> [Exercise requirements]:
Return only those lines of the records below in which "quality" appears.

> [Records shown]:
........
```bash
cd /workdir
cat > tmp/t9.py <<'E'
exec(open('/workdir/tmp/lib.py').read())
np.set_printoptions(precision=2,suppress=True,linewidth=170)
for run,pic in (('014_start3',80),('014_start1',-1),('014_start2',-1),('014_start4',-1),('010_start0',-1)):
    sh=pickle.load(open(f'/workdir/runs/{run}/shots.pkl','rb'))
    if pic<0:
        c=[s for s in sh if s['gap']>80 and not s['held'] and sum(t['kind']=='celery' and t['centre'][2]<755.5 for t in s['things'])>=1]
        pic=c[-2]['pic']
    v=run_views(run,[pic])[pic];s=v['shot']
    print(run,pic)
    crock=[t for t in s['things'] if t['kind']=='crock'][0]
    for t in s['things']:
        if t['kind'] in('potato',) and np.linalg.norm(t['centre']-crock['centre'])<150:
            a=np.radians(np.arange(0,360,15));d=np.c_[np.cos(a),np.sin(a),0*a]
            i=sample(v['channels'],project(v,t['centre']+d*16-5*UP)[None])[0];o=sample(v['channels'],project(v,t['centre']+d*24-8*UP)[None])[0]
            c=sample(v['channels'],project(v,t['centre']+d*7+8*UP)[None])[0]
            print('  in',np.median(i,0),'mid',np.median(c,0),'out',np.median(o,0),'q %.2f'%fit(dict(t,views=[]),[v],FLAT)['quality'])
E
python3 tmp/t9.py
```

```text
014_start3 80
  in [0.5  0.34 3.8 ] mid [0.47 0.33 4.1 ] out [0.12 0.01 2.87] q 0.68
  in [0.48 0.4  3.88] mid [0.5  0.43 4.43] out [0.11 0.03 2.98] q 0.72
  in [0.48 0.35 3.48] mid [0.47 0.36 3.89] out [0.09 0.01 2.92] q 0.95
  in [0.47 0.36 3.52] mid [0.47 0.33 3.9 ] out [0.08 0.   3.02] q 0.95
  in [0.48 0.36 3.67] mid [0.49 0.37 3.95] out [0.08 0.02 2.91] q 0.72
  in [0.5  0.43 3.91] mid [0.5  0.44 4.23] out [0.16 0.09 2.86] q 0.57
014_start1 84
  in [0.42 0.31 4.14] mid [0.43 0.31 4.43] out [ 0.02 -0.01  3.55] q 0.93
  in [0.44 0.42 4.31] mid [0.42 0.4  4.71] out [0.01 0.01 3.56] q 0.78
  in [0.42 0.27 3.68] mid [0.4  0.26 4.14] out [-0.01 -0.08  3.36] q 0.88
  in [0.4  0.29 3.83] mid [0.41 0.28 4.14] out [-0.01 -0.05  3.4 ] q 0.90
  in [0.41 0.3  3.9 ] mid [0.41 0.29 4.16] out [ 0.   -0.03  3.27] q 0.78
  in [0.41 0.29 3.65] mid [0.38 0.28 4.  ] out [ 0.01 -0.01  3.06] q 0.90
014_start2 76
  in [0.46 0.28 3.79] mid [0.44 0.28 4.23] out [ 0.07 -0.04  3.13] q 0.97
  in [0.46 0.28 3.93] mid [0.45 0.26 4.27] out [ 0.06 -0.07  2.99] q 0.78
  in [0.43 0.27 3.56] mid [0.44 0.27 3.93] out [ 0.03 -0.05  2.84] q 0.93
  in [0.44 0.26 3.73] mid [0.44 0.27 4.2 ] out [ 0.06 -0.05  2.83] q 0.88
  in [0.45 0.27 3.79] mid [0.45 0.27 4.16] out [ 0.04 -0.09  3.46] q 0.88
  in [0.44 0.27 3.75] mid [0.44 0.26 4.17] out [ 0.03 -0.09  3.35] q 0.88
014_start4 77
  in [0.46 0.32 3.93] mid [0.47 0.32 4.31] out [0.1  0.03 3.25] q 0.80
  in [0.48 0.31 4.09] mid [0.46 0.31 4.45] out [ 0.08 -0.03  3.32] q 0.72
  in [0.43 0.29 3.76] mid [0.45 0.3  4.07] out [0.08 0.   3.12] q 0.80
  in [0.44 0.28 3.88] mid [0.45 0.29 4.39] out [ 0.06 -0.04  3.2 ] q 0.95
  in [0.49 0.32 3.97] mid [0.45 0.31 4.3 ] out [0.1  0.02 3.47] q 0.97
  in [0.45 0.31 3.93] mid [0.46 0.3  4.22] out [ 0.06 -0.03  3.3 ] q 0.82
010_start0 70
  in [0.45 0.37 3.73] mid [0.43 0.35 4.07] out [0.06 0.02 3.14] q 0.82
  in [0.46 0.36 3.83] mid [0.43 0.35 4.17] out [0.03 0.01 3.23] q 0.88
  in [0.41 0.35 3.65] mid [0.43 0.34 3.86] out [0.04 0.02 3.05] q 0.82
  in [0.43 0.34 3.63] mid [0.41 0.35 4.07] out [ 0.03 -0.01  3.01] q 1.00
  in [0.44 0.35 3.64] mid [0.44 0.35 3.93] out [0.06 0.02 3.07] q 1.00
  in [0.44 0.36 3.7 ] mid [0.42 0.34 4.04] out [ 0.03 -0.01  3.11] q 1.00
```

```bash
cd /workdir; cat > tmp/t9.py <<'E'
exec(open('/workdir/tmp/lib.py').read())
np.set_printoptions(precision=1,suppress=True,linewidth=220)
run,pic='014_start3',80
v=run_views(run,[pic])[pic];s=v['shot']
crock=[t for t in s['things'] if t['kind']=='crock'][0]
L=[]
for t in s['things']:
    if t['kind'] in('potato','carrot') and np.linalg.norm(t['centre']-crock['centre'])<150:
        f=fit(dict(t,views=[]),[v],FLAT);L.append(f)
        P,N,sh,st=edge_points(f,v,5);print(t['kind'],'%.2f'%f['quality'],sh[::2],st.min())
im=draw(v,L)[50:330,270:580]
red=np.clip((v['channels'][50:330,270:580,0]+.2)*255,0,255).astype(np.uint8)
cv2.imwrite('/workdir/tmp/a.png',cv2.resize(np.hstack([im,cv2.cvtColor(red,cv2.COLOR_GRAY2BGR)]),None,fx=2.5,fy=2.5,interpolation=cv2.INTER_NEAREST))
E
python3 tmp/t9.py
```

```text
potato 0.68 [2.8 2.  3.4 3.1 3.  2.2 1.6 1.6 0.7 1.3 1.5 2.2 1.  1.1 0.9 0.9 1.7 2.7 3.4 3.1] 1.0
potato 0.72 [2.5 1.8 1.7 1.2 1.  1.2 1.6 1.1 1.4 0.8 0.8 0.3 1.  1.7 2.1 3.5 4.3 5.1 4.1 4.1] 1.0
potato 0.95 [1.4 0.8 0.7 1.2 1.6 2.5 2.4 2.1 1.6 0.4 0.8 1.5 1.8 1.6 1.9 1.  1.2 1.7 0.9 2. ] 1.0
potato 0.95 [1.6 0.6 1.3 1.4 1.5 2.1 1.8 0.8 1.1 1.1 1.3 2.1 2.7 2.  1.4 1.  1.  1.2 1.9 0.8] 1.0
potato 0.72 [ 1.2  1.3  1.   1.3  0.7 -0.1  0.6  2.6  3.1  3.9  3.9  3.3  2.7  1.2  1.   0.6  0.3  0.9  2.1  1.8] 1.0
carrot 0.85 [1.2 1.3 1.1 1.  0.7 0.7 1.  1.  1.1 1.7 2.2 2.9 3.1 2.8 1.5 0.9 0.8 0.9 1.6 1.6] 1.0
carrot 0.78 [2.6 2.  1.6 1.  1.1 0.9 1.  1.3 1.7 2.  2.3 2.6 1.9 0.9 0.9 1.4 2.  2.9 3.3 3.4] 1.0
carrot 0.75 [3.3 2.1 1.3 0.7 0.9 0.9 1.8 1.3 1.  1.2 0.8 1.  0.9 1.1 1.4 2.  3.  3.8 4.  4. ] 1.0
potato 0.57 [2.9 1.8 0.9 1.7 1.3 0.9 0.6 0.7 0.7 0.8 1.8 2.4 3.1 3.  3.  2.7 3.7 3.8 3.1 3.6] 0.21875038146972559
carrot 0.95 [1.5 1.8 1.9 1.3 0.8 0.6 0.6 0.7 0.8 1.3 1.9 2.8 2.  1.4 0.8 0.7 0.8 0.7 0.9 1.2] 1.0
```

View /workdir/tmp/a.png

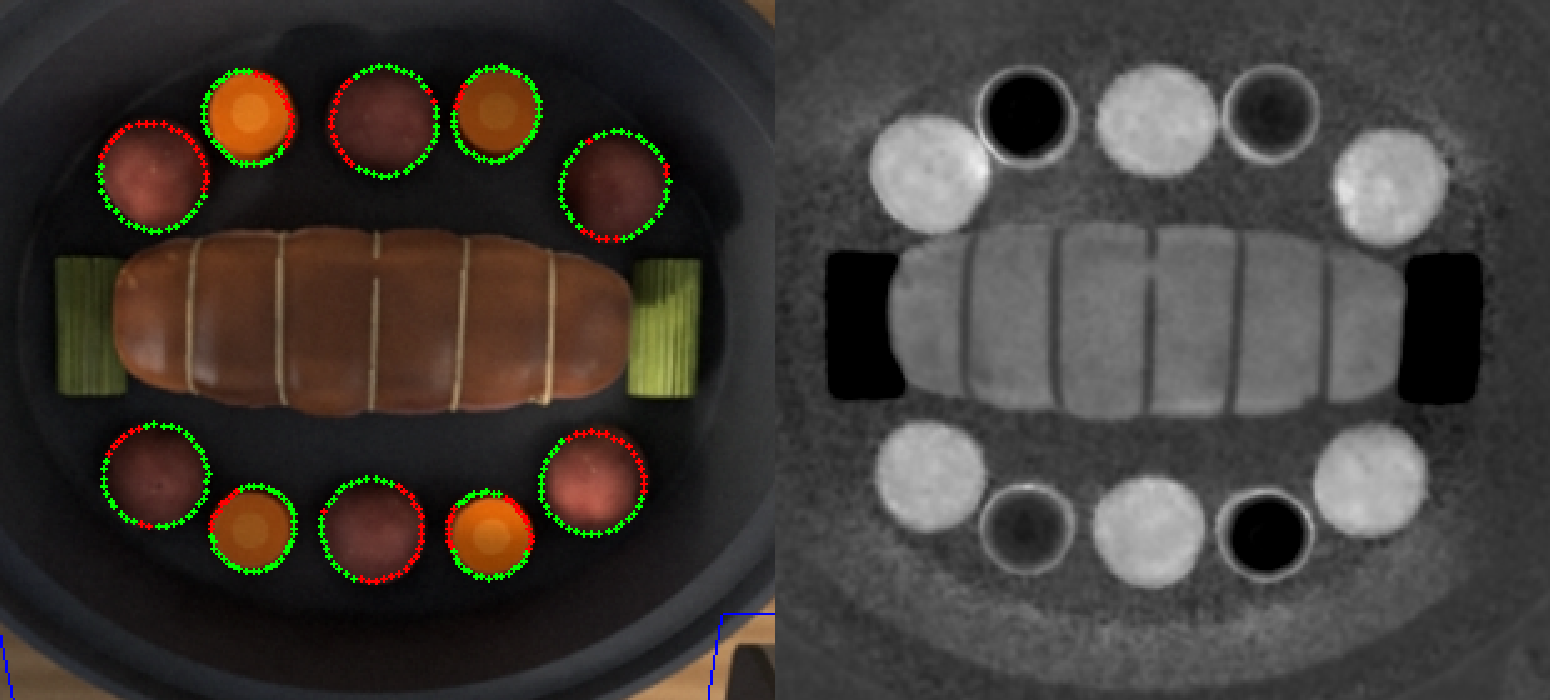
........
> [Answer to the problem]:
            print('  in',np.median(i,0),'mid',np.median(c,0),'out',np.median(o,0),'q %.2f'%fit(dict(t,views=[]),[v],FLAT)['quality'])
        P,N,sh,st=edge_points(f,v,5);print(t['kind'],'%.2f'%f['quality'],sh[::2],st.min())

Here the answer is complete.